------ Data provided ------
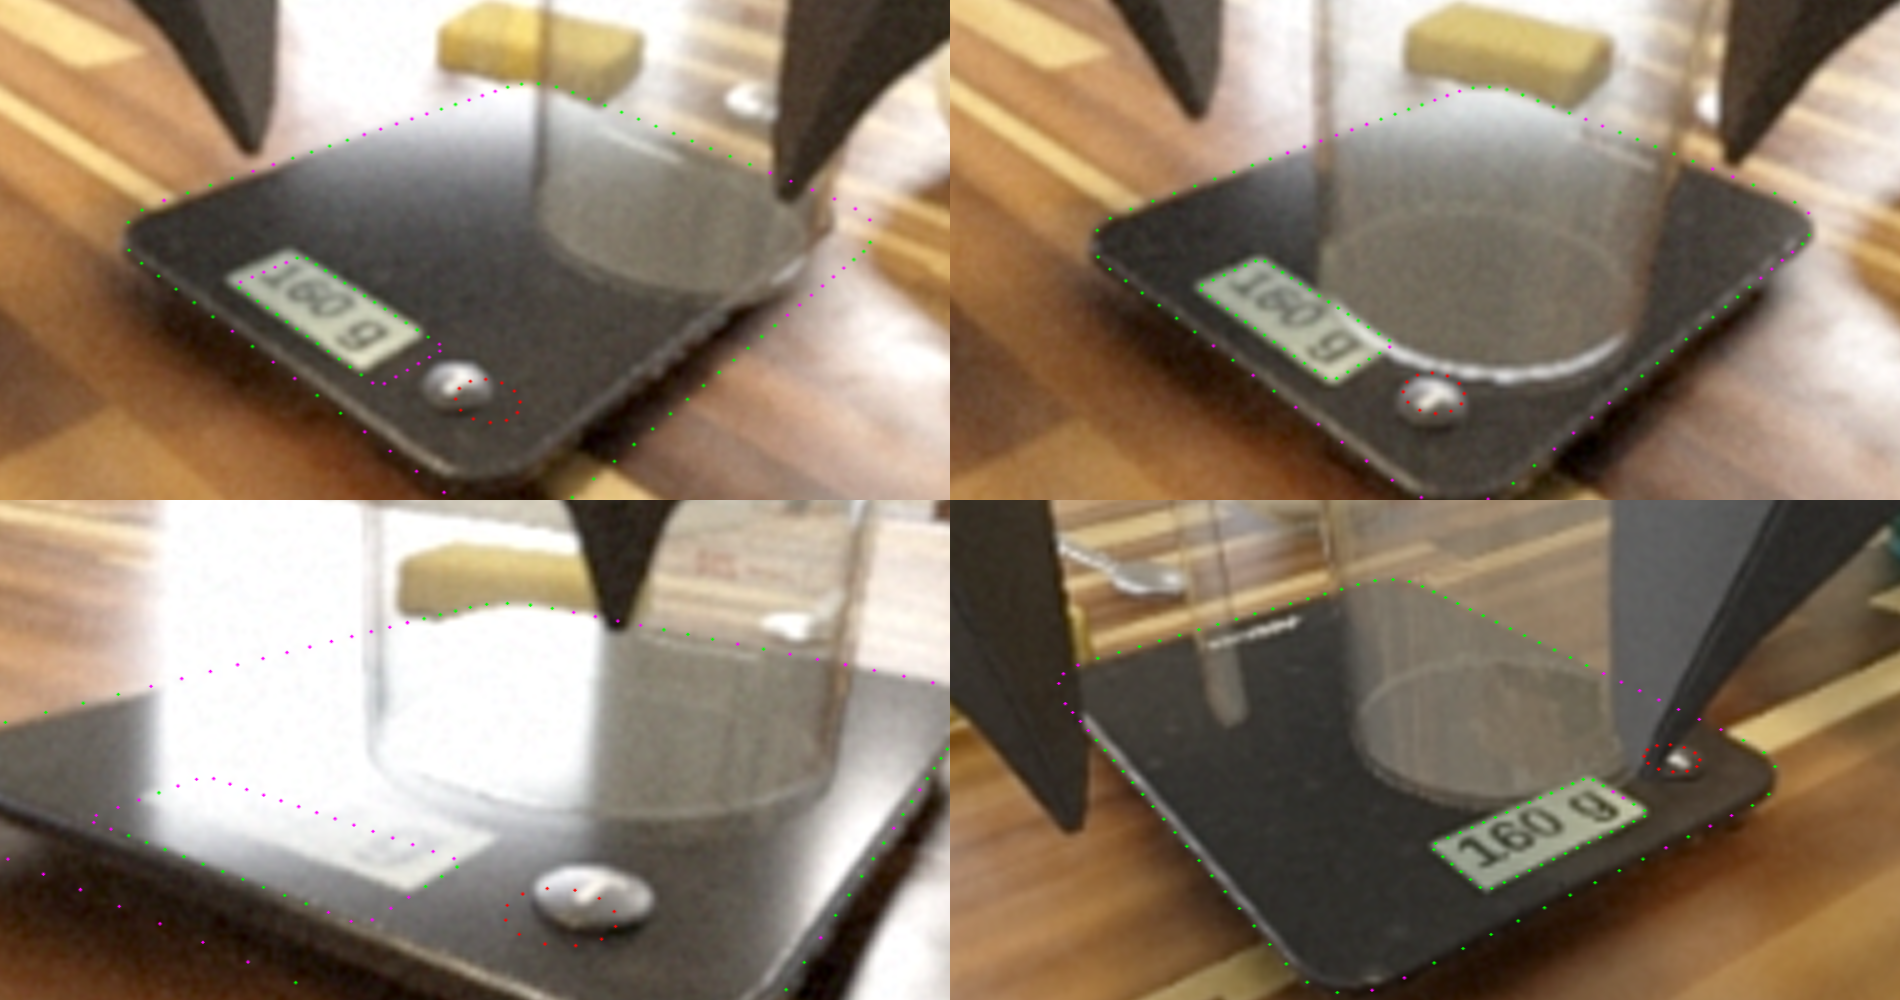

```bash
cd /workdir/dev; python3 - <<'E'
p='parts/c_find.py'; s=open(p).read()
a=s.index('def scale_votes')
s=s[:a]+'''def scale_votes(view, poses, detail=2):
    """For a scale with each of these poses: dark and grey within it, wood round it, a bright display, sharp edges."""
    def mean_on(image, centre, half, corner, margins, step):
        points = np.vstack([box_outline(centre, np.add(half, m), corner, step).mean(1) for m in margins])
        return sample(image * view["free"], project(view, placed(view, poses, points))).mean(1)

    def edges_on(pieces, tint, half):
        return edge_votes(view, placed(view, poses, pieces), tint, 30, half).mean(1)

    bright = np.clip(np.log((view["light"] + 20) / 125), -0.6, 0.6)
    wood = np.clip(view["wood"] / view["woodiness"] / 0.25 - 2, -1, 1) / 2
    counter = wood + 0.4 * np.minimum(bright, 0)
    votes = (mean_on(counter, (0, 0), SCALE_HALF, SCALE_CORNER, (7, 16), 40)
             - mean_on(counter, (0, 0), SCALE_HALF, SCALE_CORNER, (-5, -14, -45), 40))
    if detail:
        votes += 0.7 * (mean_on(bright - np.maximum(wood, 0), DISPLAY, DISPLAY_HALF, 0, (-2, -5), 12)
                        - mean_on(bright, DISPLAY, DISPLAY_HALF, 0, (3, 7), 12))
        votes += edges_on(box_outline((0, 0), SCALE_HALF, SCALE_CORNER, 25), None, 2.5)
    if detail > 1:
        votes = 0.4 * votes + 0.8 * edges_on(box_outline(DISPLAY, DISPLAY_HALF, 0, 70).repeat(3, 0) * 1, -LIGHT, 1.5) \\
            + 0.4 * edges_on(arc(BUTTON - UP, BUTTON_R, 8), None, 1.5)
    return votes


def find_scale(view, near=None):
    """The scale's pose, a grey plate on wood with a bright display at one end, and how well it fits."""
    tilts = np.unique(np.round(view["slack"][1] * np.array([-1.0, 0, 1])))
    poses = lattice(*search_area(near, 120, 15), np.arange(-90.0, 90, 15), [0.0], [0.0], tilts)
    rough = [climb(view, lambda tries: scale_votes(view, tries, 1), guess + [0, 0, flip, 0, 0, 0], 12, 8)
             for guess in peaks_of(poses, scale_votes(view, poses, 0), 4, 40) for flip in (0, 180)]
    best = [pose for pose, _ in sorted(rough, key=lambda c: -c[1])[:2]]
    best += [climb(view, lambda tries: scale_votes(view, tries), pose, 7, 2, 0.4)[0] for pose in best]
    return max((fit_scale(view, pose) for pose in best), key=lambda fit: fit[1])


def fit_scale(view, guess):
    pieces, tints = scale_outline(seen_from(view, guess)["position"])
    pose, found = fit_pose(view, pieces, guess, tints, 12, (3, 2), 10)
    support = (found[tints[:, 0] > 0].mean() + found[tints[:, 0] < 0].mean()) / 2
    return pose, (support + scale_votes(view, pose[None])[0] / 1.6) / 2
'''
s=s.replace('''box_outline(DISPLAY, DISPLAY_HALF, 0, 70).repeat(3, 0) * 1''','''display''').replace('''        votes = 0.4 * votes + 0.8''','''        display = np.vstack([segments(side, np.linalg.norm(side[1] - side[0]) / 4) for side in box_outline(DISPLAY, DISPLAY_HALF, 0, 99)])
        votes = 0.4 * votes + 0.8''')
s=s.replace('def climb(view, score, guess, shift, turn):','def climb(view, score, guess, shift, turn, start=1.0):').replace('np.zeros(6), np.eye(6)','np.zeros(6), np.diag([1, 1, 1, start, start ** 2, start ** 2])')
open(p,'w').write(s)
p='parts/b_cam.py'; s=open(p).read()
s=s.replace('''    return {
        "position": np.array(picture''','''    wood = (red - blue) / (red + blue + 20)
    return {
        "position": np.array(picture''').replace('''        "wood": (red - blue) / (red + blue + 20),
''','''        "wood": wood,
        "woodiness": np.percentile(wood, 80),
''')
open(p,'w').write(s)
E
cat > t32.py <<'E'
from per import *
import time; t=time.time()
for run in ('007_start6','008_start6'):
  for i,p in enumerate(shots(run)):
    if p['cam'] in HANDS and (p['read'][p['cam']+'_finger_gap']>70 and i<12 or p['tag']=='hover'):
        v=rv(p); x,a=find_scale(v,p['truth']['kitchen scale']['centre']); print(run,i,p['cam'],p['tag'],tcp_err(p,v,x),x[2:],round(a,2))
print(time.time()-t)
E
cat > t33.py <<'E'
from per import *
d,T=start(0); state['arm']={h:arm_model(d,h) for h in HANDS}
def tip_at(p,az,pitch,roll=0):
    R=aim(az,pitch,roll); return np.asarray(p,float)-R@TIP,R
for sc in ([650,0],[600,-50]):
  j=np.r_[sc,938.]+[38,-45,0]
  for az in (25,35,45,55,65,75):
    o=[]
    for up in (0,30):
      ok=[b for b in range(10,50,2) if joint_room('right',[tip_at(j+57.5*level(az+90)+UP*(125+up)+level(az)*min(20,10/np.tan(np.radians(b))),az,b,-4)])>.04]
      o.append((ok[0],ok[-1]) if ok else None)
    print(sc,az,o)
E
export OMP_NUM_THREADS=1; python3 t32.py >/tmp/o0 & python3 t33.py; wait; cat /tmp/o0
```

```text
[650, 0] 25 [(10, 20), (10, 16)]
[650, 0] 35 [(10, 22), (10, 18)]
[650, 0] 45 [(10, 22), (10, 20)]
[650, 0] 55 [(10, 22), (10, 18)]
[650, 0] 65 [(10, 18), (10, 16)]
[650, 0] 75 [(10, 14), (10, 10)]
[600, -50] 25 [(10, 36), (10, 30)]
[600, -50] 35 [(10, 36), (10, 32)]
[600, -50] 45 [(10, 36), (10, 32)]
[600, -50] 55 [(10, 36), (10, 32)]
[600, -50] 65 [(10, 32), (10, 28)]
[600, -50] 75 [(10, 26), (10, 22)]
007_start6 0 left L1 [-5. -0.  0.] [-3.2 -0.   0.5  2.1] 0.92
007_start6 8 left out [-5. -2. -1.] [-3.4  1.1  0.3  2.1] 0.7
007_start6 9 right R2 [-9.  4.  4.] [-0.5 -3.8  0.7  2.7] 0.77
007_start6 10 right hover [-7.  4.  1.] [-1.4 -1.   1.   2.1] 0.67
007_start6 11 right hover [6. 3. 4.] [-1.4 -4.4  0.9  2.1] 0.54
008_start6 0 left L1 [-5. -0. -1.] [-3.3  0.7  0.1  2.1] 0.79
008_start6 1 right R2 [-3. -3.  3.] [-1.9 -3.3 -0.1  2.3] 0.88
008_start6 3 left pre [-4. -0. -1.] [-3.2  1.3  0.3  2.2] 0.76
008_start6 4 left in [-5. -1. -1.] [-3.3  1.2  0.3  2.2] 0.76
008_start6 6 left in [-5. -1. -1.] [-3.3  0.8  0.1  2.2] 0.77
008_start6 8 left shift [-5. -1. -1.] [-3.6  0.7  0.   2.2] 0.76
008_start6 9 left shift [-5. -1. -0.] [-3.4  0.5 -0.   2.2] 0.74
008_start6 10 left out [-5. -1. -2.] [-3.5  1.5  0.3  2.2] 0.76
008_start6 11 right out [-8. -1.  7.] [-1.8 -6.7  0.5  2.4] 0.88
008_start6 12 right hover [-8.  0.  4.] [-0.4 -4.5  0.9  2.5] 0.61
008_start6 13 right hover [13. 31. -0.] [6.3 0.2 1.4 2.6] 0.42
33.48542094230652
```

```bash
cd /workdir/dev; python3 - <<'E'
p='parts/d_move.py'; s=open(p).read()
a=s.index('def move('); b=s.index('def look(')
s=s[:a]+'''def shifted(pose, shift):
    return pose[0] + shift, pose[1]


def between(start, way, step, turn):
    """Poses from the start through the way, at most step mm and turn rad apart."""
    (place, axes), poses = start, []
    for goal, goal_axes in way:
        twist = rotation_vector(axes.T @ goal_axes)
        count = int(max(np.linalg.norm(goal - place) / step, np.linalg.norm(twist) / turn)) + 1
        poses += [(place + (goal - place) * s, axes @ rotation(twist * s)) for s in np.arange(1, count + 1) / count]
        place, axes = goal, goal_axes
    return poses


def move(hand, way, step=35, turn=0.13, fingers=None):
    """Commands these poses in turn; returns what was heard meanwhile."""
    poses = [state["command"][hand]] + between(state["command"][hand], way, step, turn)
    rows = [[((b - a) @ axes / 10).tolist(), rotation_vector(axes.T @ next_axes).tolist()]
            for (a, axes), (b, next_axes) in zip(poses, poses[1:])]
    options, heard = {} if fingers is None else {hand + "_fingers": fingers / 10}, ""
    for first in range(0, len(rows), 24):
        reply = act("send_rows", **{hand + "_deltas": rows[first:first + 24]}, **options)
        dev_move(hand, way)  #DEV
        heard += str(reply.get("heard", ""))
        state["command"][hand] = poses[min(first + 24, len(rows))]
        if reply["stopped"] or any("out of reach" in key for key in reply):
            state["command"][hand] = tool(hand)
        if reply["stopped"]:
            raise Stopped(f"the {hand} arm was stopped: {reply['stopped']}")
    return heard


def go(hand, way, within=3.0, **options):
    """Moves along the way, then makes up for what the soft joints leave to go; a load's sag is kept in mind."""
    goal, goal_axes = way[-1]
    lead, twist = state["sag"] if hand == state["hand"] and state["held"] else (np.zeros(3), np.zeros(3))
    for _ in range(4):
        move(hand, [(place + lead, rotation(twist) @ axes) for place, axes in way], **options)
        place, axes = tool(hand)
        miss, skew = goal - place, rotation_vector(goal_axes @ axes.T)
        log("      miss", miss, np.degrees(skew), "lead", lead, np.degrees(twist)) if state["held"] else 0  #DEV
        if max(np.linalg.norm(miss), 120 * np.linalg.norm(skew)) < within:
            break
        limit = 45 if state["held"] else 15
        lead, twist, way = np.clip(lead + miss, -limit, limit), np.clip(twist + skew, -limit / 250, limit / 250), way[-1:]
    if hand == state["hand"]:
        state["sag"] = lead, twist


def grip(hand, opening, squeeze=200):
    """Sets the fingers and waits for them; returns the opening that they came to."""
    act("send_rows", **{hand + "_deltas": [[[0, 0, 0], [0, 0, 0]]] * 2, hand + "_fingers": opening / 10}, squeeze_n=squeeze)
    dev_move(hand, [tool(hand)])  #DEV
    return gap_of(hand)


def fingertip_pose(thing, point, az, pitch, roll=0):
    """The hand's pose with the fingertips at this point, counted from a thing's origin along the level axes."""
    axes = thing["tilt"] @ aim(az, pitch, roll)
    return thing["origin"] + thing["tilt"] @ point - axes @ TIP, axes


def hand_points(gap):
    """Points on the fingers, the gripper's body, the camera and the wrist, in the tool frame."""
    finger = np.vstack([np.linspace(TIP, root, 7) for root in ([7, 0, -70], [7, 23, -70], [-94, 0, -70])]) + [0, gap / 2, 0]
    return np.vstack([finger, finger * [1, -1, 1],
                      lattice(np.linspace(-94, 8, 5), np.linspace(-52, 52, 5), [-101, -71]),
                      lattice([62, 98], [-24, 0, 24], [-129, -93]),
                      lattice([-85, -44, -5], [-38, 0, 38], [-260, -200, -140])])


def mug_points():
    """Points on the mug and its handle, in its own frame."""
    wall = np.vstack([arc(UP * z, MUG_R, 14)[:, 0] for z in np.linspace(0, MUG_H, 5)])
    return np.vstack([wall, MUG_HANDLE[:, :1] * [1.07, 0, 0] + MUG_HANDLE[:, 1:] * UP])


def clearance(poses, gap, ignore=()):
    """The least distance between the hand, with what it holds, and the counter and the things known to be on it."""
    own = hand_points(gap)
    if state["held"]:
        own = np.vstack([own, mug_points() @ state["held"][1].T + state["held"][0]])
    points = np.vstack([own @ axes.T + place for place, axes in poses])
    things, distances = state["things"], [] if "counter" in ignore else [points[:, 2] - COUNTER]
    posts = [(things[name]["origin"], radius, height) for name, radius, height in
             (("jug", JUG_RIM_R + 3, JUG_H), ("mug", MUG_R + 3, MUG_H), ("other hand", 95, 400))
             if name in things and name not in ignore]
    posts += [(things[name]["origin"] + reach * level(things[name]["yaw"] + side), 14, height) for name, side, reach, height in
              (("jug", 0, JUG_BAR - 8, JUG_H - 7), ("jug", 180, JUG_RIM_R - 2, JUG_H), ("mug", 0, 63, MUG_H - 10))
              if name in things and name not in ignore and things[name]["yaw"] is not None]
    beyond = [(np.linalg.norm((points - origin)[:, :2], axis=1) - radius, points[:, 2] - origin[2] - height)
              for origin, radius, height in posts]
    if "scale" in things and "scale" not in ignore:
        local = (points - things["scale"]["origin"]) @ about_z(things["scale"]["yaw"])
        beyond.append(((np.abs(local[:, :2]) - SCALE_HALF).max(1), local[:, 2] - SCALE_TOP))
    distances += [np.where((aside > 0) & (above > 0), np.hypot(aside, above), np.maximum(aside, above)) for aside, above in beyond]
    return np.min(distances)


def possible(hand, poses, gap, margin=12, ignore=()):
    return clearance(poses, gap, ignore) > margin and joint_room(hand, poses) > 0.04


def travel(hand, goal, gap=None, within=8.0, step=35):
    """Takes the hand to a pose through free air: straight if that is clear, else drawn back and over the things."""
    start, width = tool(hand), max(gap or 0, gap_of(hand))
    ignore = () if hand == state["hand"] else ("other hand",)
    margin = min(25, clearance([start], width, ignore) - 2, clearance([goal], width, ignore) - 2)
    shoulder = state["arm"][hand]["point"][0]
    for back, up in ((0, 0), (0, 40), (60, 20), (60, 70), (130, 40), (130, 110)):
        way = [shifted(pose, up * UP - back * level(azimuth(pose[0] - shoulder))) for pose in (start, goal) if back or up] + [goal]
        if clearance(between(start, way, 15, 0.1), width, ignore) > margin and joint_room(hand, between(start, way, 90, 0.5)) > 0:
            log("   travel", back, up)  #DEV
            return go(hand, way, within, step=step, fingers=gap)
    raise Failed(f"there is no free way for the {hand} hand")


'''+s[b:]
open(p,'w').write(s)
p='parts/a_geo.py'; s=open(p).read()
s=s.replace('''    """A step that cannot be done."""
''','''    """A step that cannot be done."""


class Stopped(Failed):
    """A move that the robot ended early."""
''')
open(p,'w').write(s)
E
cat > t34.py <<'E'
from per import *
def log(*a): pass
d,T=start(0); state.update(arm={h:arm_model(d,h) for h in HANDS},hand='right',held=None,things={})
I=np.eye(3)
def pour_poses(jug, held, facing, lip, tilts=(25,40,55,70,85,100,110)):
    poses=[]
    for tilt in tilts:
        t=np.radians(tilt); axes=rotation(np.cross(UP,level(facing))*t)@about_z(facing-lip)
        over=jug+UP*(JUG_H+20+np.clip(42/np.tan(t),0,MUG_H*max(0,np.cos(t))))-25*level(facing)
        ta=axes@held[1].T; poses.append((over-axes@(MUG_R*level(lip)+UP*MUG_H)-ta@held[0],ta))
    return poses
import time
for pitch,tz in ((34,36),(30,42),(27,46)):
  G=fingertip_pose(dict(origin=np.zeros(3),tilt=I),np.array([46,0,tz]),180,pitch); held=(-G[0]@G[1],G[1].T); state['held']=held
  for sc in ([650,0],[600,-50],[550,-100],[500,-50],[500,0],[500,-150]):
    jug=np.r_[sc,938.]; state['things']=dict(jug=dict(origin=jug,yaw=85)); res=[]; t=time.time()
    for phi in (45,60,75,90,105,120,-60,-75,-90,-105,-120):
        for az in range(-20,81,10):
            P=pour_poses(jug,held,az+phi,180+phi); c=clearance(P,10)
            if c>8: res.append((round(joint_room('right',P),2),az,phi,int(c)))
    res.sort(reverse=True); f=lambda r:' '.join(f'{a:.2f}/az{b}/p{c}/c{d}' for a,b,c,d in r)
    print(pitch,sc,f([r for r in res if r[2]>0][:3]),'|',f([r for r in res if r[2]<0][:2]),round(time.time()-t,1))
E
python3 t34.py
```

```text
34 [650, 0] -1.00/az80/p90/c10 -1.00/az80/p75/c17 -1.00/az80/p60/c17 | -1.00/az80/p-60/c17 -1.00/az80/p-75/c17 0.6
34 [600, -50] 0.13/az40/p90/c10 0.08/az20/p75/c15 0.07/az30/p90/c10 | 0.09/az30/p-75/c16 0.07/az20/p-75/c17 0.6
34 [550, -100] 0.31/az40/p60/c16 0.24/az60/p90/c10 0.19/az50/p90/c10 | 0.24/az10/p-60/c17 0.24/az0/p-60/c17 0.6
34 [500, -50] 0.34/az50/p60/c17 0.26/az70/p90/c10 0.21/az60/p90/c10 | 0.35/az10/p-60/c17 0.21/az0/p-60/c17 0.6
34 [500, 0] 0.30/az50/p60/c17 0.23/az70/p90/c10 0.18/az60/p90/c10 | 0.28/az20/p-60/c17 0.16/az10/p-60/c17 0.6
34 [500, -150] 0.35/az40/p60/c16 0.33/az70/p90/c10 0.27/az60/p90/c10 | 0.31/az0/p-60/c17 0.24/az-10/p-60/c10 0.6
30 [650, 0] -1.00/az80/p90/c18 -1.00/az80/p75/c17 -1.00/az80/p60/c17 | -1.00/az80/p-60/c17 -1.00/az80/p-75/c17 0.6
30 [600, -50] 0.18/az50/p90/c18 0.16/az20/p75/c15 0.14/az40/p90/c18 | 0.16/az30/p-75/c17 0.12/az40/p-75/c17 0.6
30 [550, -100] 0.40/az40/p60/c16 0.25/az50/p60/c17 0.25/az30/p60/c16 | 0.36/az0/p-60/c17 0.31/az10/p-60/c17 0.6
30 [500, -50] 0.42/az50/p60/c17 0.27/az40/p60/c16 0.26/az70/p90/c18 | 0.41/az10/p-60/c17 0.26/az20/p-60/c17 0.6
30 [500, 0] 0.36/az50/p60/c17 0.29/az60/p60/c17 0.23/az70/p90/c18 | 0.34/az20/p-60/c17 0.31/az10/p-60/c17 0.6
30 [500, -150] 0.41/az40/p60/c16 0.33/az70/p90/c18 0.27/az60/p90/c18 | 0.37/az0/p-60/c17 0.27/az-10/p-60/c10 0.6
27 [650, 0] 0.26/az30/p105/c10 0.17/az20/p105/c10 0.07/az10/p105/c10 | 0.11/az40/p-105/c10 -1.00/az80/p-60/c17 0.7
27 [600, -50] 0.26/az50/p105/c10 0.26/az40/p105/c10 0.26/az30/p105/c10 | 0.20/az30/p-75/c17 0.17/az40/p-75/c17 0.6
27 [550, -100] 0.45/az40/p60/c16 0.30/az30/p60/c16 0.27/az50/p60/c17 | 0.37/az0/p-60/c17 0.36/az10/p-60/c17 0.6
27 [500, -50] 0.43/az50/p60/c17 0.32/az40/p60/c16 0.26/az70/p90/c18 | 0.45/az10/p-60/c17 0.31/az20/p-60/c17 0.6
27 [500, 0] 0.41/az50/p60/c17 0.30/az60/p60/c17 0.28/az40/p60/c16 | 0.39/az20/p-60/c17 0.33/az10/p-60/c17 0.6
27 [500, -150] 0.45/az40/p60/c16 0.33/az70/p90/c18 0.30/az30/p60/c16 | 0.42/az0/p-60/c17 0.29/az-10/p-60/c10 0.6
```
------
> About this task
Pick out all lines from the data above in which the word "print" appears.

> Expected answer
        v=rv(p); x,a=find_scale(v,p['truth']['kitchen scale']['centre']); print(run,i,p['cam'],p['tag'],tcp_err(p,v,x),x[2:],round(a,2))
print(time.time()-t)
    print(sc,az,o)
    print(pitch,sc,f([r for r in res if r[2]>0][:3]),'|',f([r for r in res if r[2]<0][:2]),round(time.time()-t,1))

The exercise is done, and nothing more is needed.